As protesters demanding racial justice and an end to police brutality have taken to the streets in unprecedented numbers in response to police executions of George Floyd, Breonna Taylor, Elijah McClain and countless other black lives lost, instances of violent police tactics escalated.  Thousands of peaceful protesters have been arrested, detained and brutalized as demonstrators confront agents of the police state.  Calls emerged to “defund” or “abolish” the police.  Those demands will be ignored by state power. Systemic change will only come about when the very state that deploys police forces is itself abolished and replaced by a socialist democracy.

Image on the right: Brutal: A Minnesota police officer sprays protesters with pepper spray at the weekend (Source: Morning Star)

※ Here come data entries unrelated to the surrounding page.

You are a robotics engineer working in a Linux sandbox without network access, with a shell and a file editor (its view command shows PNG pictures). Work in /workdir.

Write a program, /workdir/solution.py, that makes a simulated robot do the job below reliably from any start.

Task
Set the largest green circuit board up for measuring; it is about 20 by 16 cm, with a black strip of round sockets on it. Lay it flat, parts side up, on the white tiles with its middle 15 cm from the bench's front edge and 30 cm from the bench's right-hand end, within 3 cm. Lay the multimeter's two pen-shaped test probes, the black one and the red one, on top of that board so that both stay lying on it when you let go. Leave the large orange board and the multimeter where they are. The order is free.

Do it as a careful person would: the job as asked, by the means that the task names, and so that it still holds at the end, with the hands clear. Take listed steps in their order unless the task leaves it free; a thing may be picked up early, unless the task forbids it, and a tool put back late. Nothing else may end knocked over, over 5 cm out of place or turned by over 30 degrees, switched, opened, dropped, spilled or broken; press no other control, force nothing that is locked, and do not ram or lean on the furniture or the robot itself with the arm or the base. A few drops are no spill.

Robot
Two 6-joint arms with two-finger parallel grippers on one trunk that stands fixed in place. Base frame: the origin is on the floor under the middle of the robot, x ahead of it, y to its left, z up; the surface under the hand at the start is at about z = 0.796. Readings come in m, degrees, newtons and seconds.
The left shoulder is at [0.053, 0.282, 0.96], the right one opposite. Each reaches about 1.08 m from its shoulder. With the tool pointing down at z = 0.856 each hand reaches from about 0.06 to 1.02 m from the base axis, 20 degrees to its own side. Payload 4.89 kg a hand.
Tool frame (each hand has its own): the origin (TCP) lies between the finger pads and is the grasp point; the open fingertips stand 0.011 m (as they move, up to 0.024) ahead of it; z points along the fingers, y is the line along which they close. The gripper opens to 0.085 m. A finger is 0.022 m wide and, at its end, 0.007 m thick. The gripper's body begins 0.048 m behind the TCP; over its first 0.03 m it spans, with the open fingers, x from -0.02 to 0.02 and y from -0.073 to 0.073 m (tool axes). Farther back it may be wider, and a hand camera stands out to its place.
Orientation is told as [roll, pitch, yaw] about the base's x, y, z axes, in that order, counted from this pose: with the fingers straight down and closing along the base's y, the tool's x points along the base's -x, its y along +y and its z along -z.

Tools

To accomplish this daunting task, a sustained social struggle that has as its goal revolutionary transformation of the American terror state will be needed.  Anything short of this aim will only produce superficial reforms that will leave America’s predatory imperialist system intact.  A revolutionary movement requires leadership.  None exists in the United States with any influence with the American population. The goal of the U.S. government will be to ensure that a condition of political isolation and fragmentation persists among the working class and the poor.

Any transformative social movement that may emerge from the ongoing anti-racist protests will face a repressive apparatus of Orwellian proportions.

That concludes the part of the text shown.